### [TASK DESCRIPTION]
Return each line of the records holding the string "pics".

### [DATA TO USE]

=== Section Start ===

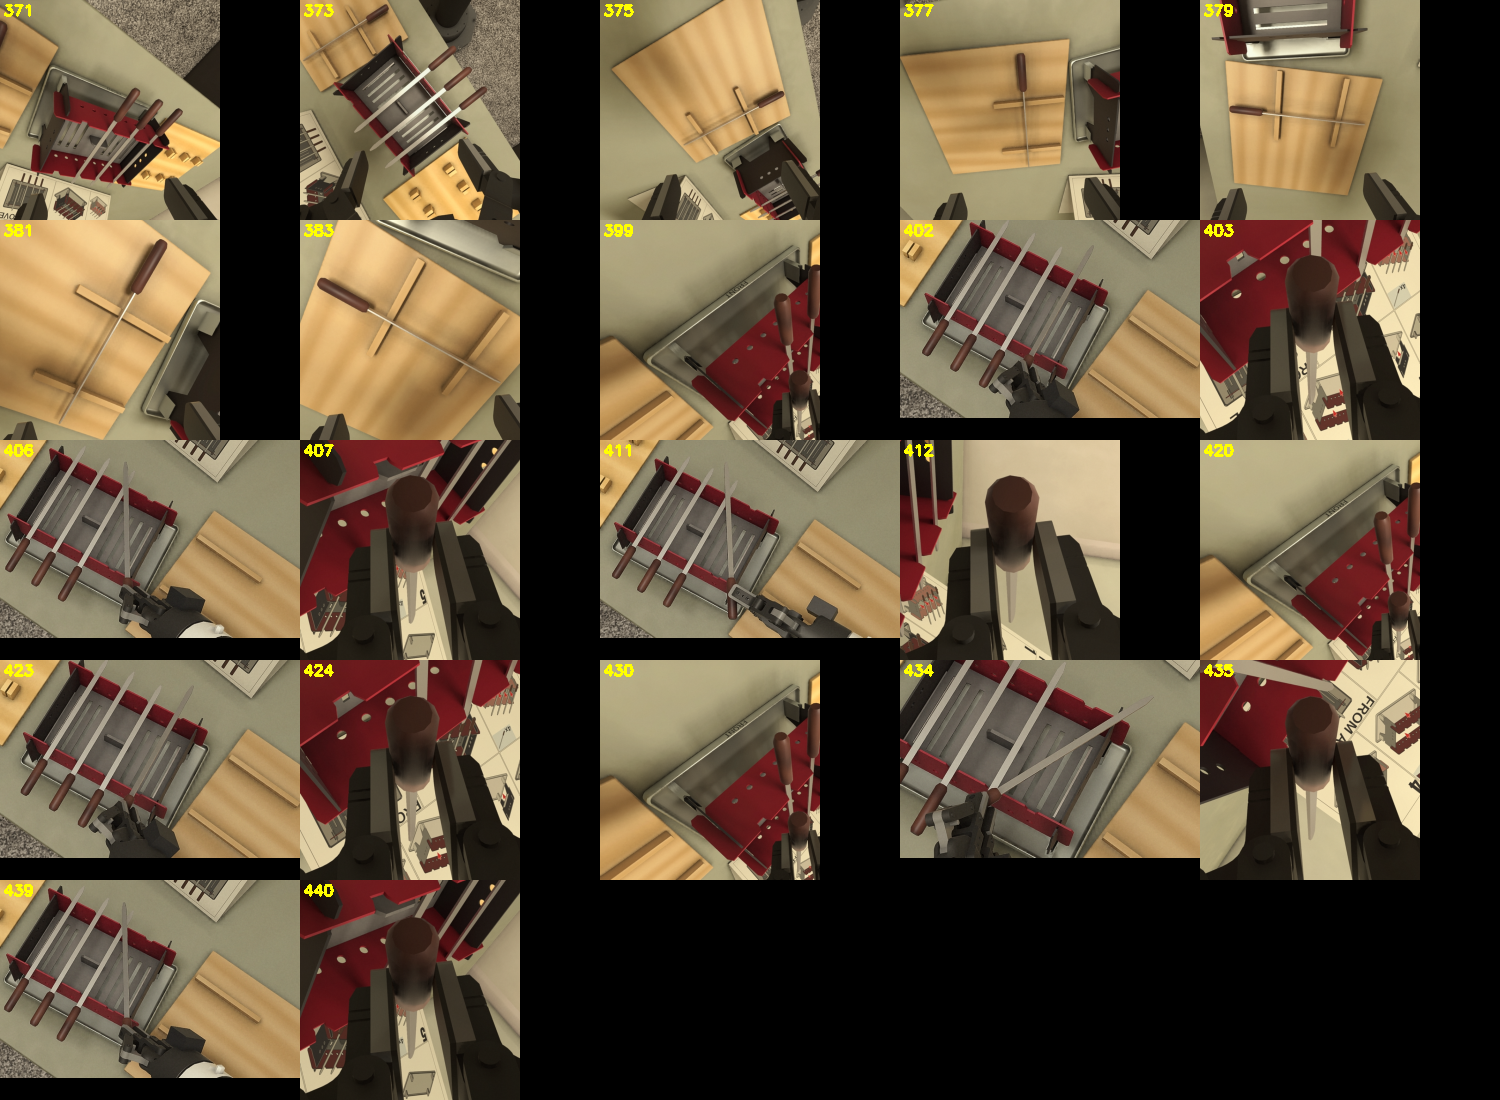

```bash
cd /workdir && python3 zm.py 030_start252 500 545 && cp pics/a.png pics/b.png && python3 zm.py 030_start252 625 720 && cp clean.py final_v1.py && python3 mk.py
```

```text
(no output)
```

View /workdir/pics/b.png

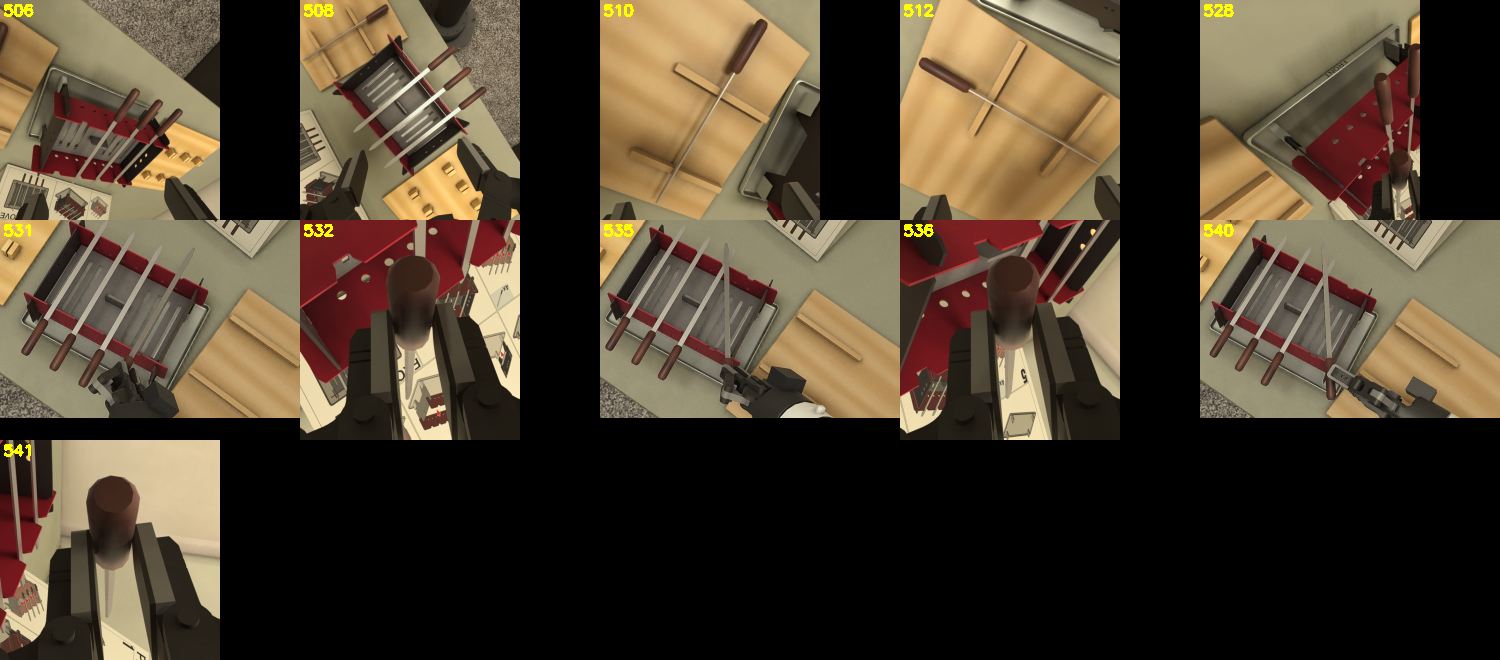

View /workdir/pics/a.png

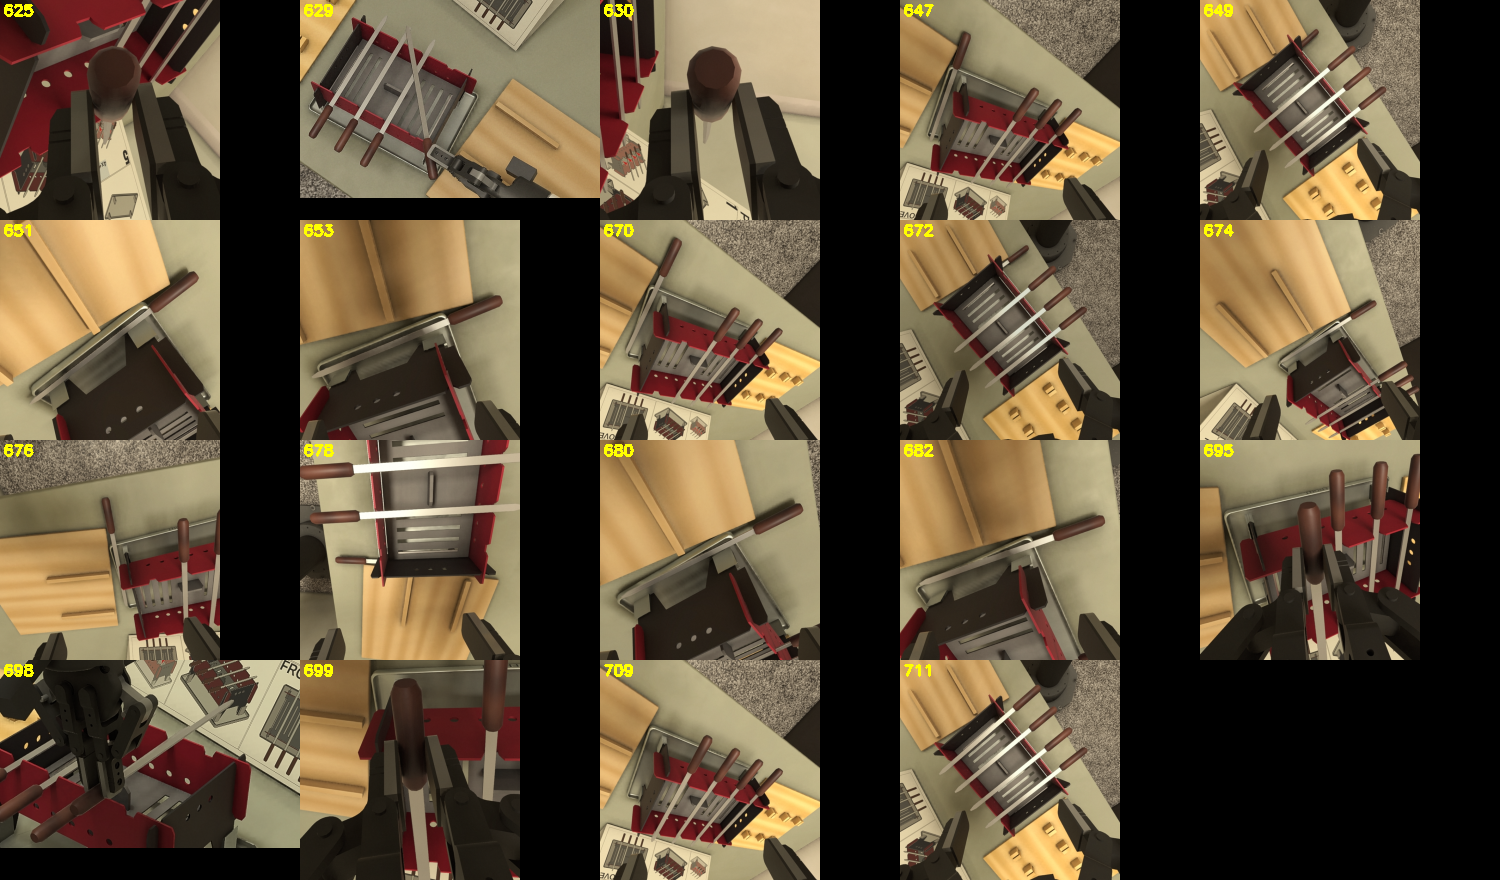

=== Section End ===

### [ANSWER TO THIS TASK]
cd /workdir && python3 zm.py 030_start252 500 545 && cp pics/a.png pics/b.png && python3 zm.py 030_start252 625 720 && cp clean.py final_v1.py && python3 mk.py
View /workdir/pics/b.png
View /workdir/pics/a.png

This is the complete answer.